Thrombin Induced Pulmonary Vascular Permeability

凝血酶诱导的肺血管通透性

• 批准号: 7067620
• 负责人: Asrar B. Malik
• 金额: $ 38.05万
• 依托单位: UNIVERSITY OF ILLINOIS AT CHICAGO
• 依托单位国家: 美国
• 财政年份: 1993
• 资助国家: 美国
• 起止时间: 1993-06-11 至 2008-06-30
• 项目状态: 已结题
• 来源: https://reporter.nih.gov/project-details/7067620
• 关键词: G protein; angiogenesis; angiopoietins; biological signal transduction; cadherins; calcium flux; enzyme activity; genetically modified animals; laboratory mouse; lung; phosphorylation; protein kinase C; receptor binding; receptor expression; respiratory circulation; second messengers; thrombin; tight junctions; tissue /cell culture; transfection; vascular endothelium permeability

DESCRIPTION (provided by applicant): We will extend our studies of the cellular and molecular mechanisms that are responsible for increased permeability of the lung vasculature. This increase in lung vascular permeability results in an array of pathological conditions including Adult Respiratory Distress Syndrome. The studies proposed here are based on the hypothesis that the VEcadherin- containing adherens junctions (AJs) of endothelial cells are critical determinants in both the increased permeability response of the endothelium and its time-dependent reversal. The dynamic AJ affects cell shape through the interaction of VE-cadherin with catenins that in turn associate with the actin cytoskeleton. The proposed studies will characterize the mechanisms by which AJs disassemble in response to thrombin and subsequently reassemble in a time-dependent manner. We will identify the phosphorylation and dephosphorylation "switches", present in the VEcadherin/ eatenin complexes, which are responsible for regulating endothelial permeability. This project has the following Aims: (i) to identify the signaling mechanisms mediating the loss of homotypic VE-cadherin binding, the disassembly of AJs, and the resultant increased permeability of the endothelium, (ii), to characterize the signaling mechanisms responsible for re-assembly of AJs and reversal of this increased permeability response, and (iii) to characterize the mechanism of angiopoietin-1-induced AJ stabilization and its role in inhibiting the loss of endothelial barrier function. The studies will be carried out both in endothelial cells and in vivo with intact mice. We will exploit a variety of methodologies including cell imaging, expression of mutant constructs, gene transfer, and the evaluation of transgenic mouse models. By more fully understanding mechanisms of increased vascular permeability and the reversal of this process, we will be in a position to develop novel strategies directed against components of the AJ complex that will prevent vascular leakiness and the formation of pulmonary edema.
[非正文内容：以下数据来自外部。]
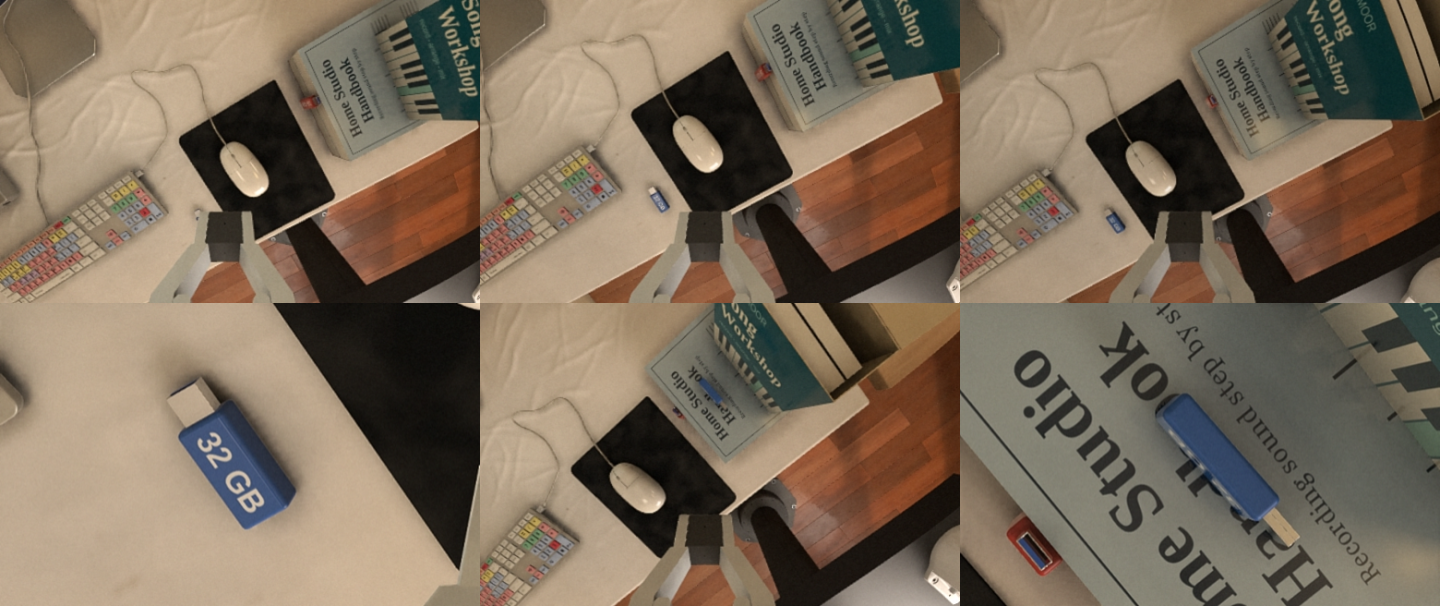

描述（由申请人提供）： 我们将扩展对导致肺脉管系统渗透性增加的细胞和分子机制的研究。肺血管通透性的增加导致一系列病理状况，包括成人呼吸窘迫综合征。这里提出的研究基于以下假设：在内皮细胞的内皮细胞中含有粘膜蛋白 - 含有粘附蛋白的连接（AJ）都是重要的决定因素，而内皮的渗透性响应及其时间依赖性逆转。动态AJ通过VE-钙粘着蛋白与Catenin的相互作用影响细胞形状，而Catenin又与肌动蛋白细胞骨架相关。拟议的研究将表征AJS响应凝血酶并随后以时间依赖性方式重新组装的机制。我们将确定存在于维卡德蛋白/ Eatenin络合物中的磷酸化和去磷酸化的“开关”，这些磷酸化和磷酸化蛋白复合物负责调节内皮渗透性。 This project has the following Aims: (i) to identify the signaling mechanisms mediating the loss of homotypic VE-cadherin binding, the disassembly of AJs, and the resultant increased permeability of the endothelium, (ii), to characterize the signaling mechanisms responsible for re-assembly of AJs and reversal of this increased permeability response, and (iii) to characterize the mechanism of血管生成素1诱导的AJ稳定及其在抑制内皮屏障功能丧失中的作用。这些研究将在内皮细胞和完整小鼠的体内进行。我们将利用各种方法，包括细胞成像，突变构建体的表达，基因转移以及转基因小鼠模型的评估。通过更充分了解增加的血管通透性的机制和该过程的逆转，我们将有能力开发针对AJ复合物组件的新型策略，以防止血管泄漏和肺水肿的形成。